There's much to read over at Change.gov about Obama's policies on Education, but among all the good stuff, there are some items that veteran public school teachers are very uncomfortable with.
We have serious doubts, for example, about these:
Support High-Quality Schools and Close Low-Performing Charter Schools: Barack Obama and Joe Biden will double funding for the Federal Charter School Program to support the creation of more successful charter schools. An Obama-Biden administration will provide this expanded charter school funding only to states that improve accountability for charter schools, allow for interventions in struggling charter schools and have a clear process for closing down chronically underperforming charter schools. Obama and Biden will also prioritize supporting states that help the most successful charter schools to expand to serve more students.
Anything relating to increasing the funding for and the expansion of charter schools is more or less a swipe at public education. Why do we have to hand over tax dollars to corporations? It's not that they do the job any better. Cut class size first, improve the facilities, give the kids the services they need. It's not that it's a charter school that will educate them better. It's more a question of finding the political will to reduce the numbers of kids we teach each period and address the social issues in certain communities that keep kids from succeeding.
Prepare Teachers: Obama and Biden will require all schools of education to be accredited. Obama and Biden will also create a voluntary national performance assessment so we can be sure that every new educator is trained and ready to walk into the classroom and start teaching effectively. Obama and Biden will also create Teacher Residency Programs that will supply 30,000 exceptionally well-prepared recruits to high-need schools.
There isn't any performance assessment, voluntary or not, that can ensure that every new educator is ready to start teaching effectively. That's because assessments leave out the most volatile factor in the classroom: real children. Assessments will always be arbitrary. Experience and hard work make teachers effective. Why do you think an assessment at the very beginning of a new career is going to get you a good teacher?
Reward Teachers: Obama and Biden will promote new and innovative ways to increase teacher pay that are developed with teachers, not imposed on them. Districts will be able to design programs that reward with a salary increase accomplished educators who serve as a mentors to new teachers. Districts can reward teachers who work in underserved places like rural areas and inner cities. And if teachers consistently excel in the classroom, that work can be valued and rewarded as well.
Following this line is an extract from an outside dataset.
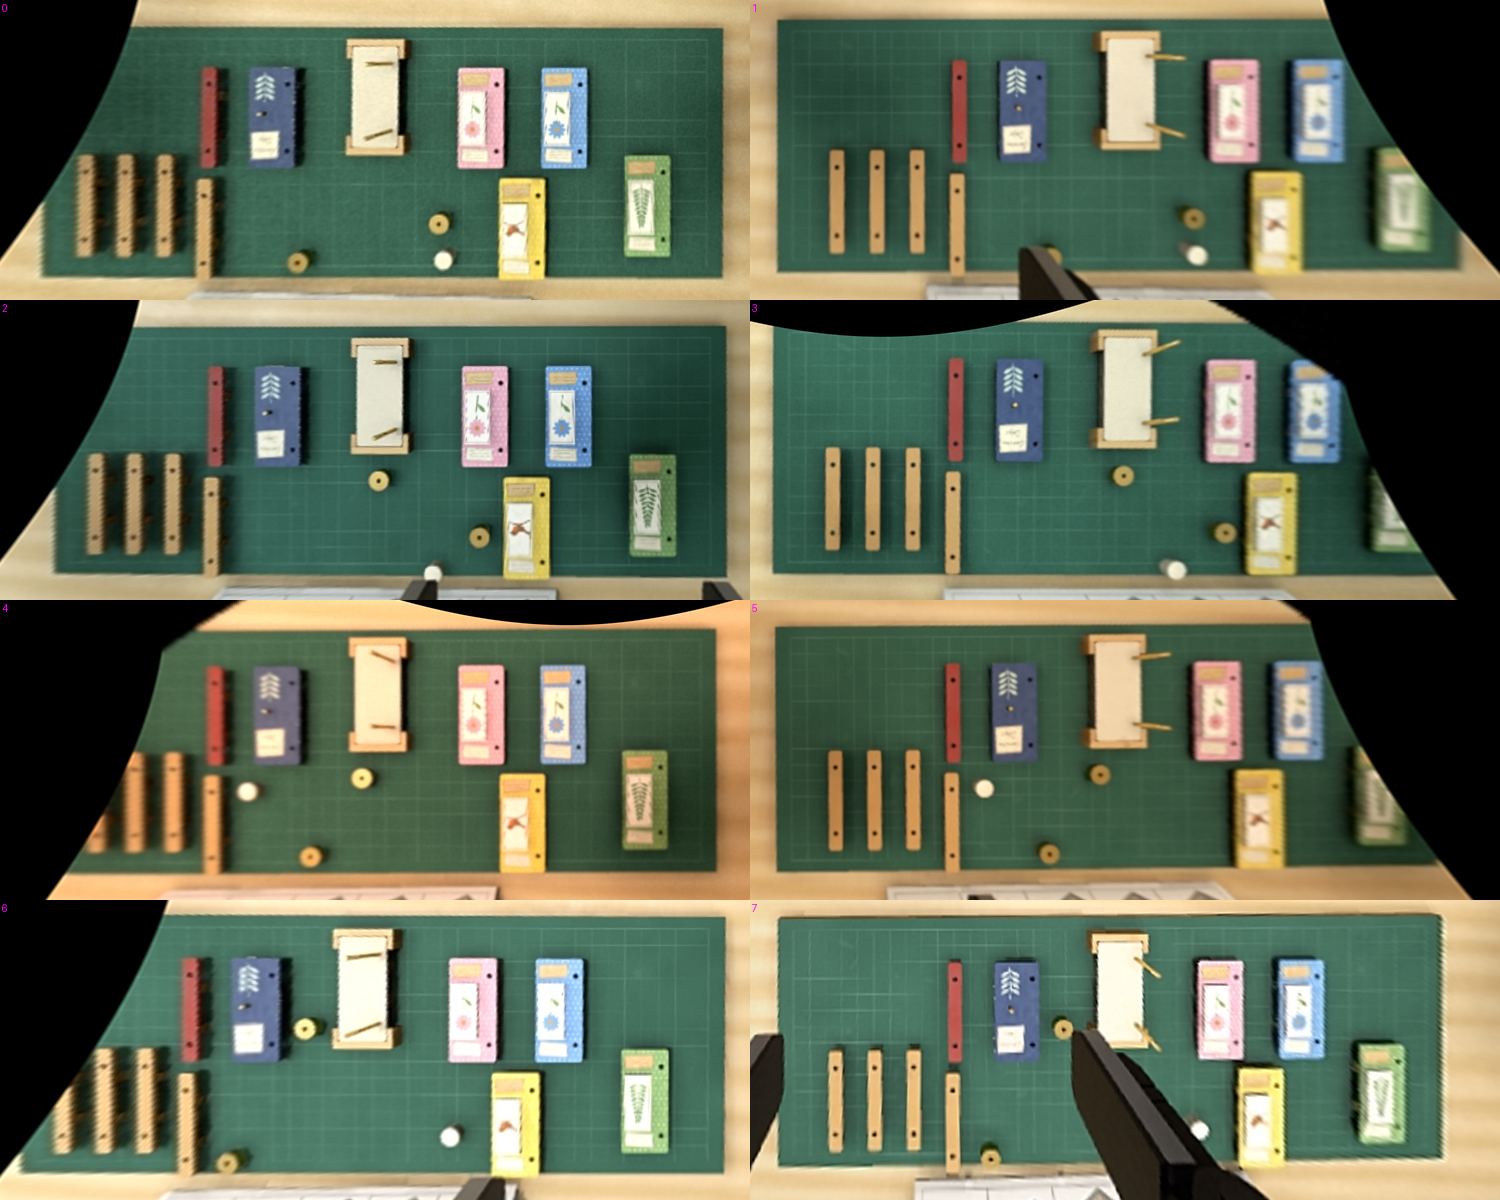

Increase my pay when I teach more hours. I will not teach better, harder, more intelligently, or with greater adaptability if you pay me more money. Where do you get that idea from, the business world? Cash bonuses might get you better scores or graduation rates, but not necessarily better educated students. There are plenty of people who will take the money and fix the grades, or make the tests easier, or pass more people if they do a couple of hours Credit Recovery over the summer. Human greed has produced some pretty horrendous results in the past decade. You should have learned by now that more cash can only produce better scams. Bonuses for taking positions in inner cities might work, but only with longer hours. First lower class size, then give the kids all the support services they need. No one's trying much of those things in our biggest cities these days.It's crucial that you put together a program for America's children that comes from true blue educators — not corporations, think tanks, financial institutions or testing companies. You have to learn how to walk away from anyone wanting a piece of our education dollars. These people are in the "business" of education all right, but few of the manager types have spent much time educating.
A comment showed up in a NYC ed blog about the failure of the chancellor's reforms. Joel Klein — a veritable darling of educorp — has certainly been around long enough for us to see something he's done work, if it were there to be seen. Instead, she says:
Klein has drained our schools of life, energy, experience and money.
That's worth repeating:
Klein has drained our schools of life, energy, experience and money.I cannot imagine being a new teacher now in a NYC public school. Even if you come in with exquisite preparation, nothing works the way it did in your classes or your student teaching experiences. Yet, whole schools are now comprised of brand new faculty and administrators. And in every new small school which I have visited I find student artwork done with primitive materials -- construction paper, oaktag and markers. This is true for all of their assignments in every field of study. Students are creating charts by hand in a world where their counterparts in private schools can devise charts with computer programs and with the internet at their fingertips. They are producing hand drawn, stick figurines with magic markers and often, sadly, the writing on the posters they create is filled with errors of which a first grader should be ashamed. The flagships of the Klein administration are schools in which 30 or more children surround a 22 year old teacher who is working with little more than chalk and talk. And they are housed in old school buildings and forced to compete with other schools for classroom space. In the 21st Century. In The United States of America.— Floraine Kay
Senator Obama, you who are right now planning the nation's future at the highest level should take her words very seriously.